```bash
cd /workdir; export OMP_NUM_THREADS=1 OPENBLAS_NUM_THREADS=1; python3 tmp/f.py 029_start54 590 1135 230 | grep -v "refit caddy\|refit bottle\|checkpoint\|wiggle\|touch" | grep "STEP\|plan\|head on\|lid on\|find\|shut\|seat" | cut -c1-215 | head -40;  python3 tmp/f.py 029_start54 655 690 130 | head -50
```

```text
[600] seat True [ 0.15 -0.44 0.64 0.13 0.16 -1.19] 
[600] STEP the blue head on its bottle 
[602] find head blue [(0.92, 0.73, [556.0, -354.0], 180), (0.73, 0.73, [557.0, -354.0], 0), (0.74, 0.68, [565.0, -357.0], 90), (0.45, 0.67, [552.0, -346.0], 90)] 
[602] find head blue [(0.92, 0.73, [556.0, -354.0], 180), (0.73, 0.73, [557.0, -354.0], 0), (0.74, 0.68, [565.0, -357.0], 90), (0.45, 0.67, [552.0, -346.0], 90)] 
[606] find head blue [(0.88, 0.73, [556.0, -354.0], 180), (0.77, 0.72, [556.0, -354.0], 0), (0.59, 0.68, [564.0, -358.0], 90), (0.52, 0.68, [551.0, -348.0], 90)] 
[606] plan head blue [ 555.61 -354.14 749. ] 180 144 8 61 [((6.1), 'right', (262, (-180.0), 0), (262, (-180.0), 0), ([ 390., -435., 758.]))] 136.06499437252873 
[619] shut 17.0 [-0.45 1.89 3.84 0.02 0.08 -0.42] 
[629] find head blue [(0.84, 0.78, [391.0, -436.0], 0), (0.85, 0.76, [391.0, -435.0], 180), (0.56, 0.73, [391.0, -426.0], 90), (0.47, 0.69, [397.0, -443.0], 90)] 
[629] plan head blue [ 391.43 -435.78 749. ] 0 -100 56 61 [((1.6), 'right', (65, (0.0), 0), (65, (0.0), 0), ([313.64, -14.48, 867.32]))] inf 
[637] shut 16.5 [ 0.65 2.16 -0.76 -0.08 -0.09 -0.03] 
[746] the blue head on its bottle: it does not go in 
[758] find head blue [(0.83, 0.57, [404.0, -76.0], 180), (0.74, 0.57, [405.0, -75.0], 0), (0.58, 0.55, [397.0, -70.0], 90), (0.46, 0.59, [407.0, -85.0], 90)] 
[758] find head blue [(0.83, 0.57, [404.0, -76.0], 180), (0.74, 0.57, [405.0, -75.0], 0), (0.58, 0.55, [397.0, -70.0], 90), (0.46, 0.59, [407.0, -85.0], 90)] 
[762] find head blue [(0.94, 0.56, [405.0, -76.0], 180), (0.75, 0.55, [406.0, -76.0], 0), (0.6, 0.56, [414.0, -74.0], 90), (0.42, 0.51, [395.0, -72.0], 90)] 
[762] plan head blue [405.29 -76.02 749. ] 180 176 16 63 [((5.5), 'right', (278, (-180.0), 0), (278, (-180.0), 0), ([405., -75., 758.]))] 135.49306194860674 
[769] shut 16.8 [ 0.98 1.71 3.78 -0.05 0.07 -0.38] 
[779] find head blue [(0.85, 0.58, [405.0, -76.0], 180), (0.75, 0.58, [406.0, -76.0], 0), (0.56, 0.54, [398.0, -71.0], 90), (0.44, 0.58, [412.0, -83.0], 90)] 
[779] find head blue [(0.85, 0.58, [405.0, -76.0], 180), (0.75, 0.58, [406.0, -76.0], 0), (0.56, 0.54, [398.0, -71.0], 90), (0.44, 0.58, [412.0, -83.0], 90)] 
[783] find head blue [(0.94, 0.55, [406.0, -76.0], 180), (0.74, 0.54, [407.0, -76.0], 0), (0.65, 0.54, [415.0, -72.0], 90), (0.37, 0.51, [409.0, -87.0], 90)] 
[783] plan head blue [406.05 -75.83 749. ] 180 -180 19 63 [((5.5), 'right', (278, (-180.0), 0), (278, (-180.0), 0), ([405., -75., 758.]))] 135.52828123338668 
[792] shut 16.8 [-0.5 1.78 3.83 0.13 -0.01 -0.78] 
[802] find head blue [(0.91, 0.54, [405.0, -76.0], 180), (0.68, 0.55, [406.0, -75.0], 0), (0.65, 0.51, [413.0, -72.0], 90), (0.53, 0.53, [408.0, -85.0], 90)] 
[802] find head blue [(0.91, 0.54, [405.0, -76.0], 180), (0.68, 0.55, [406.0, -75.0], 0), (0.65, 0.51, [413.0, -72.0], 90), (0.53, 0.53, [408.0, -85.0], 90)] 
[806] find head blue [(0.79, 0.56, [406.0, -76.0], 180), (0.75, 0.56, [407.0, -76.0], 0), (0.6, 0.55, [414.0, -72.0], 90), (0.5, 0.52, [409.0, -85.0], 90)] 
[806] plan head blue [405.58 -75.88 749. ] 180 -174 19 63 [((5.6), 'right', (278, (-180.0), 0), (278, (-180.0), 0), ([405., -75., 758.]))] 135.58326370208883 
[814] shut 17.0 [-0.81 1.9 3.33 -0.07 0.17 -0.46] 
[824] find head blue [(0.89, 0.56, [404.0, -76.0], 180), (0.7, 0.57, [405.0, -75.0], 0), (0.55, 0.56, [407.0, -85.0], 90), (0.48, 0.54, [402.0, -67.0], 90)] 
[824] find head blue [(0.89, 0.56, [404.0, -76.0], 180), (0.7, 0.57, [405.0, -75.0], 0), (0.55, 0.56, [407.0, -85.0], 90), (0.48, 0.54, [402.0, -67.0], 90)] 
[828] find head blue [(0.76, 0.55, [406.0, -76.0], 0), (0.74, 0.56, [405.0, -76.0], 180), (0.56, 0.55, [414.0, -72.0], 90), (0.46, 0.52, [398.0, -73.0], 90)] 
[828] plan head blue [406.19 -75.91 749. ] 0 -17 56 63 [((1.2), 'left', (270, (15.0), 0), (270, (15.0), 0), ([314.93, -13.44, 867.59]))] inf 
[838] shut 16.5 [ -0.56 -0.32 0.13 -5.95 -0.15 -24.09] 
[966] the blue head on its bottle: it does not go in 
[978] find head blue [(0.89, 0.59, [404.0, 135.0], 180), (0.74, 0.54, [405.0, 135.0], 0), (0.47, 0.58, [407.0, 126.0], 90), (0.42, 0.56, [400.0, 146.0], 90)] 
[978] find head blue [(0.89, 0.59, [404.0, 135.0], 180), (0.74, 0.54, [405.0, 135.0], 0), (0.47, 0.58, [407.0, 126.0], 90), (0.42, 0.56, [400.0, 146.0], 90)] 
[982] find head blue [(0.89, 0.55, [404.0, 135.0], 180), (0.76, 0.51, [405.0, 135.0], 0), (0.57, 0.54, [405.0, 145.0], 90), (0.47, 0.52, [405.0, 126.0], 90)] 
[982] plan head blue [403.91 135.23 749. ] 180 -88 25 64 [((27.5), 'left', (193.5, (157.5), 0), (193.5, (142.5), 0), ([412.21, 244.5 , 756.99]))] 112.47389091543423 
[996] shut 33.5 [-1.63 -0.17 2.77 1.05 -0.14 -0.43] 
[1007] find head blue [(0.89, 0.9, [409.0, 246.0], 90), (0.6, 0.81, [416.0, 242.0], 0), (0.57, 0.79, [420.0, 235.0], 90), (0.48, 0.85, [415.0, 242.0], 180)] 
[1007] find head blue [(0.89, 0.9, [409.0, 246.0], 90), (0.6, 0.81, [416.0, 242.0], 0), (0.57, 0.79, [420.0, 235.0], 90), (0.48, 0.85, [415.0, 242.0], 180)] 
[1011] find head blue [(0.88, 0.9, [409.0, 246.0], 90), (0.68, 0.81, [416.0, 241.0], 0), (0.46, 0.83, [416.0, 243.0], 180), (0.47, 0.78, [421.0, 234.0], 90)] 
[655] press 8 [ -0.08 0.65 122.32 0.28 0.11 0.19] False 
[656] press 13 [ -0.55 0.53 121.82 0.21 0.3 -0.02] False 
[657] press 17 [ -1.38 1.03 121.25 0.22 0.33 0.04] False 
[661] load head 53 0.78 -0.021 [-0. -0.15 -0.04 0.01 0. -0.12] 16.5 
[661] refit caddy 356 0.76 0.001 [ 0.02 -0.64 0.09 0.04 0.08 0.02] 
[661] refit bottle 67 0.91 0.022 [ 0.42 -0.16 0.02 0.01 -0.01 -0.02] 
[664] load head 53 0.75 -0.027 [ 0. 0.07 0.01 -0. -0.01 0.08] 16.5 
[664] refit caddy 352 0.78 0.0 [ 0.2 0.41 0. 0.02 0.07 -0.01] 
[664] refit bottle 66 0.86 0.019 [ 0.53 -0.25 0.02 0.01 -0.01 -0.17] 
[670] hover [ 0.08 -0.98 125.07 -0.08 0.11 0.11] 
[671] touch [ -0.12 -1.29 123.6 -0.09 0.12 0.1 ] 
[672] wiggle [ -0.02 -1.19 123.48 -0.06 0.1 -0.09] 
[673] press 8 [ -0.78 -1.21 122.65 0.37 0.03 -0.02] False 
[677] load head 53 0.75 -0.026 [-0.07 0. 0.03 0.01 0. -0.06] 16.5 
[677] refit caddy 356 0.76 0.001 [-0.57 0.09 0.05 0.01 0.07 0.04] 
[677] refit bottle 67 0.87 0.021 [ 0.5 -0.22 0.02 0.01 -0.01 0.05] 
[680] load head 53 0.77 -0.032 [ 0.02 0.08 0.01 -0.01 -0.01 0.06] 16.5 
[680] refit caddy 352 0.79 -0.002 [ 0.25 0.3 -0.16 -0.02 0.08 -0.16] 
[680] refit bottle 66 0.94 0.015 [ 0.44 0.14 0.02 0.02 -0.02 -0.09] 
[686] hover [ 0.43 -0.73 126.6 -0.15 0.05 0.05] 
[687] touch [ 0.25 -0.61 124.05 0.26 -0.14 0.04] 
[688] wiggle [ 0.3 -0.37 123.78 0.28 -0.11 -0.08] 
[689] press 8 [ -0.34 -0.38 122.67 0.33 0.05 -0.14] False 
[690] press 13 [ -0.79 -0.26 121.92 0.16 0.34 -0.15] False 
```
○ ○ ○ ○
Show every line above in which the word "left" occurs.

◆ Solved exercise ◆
[828] plan head blue [406.19 -75.91 749. ] 0 -17 56 63 [((1.2), 'left', (270, (15.0), 0), (270, (15.0), 0), ([314.93, -13.44, 867.59]))] inf 
[982] plan head blue [403.91 135.23 749. ] 180 -88 25 64 [((27.5), 'left', (193.5, (157.5), 0), (193.5, (142.5), 0), ([412.21, 244.5 , 756.99]))] 112.47389091543423 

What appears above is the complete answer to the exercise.